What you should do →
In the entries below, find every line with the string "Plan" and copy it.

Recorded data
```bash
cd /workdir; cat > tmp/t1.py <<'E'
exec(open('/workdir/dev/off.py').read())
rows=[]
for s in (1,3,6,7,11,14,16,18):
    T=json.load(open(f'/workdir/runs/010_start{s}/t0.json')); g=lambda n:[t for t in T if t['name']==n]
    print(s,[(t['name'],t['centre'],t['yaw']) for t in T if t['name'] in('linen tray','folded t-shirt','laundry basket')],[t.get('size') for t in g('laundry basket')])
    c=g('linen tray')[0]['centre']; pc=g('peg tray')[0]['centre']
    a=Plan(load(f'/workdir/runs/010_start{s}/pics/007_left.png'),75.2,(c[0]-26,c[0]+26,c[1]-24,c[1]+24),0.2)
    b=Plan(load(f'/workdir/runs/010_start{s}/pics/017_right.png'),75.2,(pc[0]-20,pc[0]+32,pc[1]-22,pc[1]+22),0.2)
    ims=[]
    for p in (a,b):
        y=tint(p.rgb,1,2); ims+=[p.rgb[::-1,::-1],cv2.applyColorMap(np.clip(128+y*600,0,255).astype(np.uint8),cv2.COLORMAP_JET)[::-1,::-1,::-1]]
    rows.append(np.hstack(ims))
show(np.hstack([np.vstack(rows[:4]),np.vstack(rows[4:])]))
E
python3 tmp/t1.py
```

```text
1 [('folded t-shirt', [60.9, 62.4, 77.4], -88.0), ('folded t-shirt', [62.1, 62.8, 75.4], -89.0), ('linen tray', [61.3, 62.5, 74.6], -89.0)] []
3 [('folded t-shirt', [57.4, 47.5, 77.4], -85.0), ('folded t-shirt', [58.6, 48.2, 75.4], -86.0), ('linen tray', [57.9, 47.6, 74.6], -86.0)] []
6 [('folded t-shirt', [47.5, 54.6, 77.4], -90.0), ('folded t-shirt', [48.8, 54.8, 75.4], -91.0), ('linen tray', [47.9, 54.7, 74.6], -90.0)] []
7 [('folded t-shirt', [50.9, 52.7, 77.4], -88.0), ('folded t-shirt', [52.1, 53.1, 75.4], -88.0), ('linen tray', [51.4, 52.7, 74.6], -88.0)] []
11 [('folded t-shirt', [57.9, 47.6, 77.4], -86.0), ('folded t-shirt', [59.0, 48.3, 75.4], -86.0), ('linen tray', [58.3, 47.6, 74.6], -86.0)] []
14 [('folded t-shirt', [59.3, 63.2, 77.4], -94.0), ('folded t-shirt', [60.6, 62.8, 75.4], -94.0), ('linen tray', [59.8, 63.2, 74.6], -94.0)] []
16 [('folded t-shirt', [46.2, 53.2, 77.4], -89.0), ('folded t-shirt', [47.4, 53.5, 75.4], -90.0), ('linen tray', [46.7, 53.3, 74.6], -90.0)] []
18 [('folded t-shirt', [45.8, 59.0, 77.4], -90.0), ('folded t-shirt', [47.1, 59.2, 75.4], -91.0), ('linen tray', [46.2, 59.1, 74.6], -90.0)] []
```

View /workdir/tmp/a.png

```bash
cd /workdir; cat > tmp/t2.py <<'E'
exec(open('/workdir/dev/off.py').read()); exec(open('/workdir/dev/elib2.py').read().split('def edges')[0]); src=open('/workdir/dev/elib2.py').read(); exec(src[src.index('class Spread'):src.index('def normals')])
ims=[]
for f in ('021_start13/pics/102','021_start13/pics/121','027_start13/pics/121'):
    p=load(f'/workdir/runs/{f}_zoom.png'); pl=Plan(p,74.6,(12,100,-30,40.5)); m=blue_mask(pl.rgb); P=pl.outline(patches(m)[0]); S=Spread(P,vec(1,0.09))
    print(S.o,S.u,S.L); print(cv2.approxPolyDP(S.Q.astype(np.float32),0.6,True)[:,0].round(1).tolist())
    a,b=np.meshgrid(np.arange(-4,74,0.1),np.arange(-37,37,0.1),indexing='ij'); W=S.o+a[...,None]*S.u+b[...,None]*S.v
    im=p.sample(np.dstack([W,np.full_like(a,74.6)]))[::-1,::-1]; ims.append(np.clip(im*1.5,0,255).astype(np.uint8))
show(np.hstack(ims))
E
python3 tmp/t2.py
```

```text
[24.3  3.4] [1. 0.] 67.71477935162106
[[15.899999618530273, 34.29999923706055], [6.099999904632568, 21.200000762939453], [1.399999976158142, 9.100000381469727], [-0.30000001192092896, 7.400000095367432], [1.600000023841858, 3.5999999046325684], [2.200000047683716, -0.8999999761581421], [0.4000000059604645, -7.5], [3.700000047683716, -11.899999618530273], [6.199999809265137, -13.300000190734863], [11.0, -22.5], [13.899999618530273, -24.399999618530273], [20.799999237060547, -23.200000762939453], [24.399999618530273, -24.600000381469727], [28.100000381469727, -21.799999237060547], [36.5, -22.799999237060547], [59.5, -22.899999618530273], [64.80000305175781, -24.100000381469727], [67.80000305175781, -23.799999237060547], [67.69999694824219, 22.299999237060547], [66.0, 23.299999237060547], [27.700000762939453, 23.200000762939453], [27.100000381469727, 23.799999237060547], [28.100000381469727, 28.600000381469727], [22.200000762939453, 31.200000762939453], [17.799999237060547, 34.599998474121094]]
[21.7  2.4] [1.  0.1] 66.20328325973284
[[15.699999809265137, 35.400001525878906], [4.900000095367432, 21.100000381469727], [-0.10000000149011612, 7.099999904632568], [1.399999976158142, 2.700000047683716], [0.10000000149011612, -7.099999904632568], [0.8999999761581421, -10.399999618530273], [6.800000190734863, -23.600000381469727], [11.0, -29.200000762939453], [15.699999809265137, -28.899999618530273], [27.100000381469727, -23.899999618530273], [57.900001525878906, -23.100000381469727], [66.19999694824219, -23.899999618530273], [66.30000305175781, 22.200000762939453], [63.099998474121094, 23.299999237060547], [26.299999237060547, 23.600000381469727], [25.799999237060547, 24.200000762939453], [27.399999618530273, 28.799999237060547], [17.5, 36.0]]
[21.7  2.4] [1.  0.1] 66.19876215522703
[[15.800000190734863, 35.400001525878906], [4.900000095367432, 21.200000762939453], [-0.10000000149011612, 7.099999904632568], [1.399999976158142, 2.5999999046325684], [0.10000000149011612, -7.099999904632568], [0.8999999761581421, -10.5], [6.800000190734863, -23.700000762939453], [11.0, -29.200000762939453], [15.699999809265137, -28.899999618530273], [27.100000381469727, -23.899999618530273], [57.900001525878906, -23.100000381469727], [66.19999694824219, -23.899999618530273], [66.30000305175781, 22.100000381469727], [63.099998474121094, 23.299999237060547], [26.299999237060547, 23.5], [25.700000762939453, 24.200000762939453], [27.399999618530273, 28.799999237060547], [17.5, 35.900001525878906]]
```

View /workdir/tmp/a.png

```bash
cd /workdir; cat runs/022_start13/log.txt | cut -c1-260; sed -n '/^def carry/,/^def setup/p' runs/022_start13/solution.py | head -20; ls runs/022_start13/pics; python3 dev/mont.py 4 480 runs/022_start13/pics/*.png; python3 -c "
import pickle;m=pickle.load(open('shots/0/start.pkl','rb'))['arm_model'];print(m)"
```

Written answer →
    a=Plan(load(f'/workdir/runs/010_start{s}/pics/007_left.png'),75.2,(c[0]-26,c[0]+26,c[1]-24,c[1]+24),0.2)
    b=Plan(load(f'/workdir/runs/010_start{s}/pics/017_right.png'),75.2,(pc[0]-20,pc[0]+32,pc[1]-22,pc[1]+22),0.2)
    p=load(f'/workdir/runs/{f}_zoom.png'); pl=Plan(p,74.6,(12,100,-30,40.5)); m=blue_mask(pl.rgb); P=pl.outline(patches(m)[0]); S=Spread(P,vec(1,0.09))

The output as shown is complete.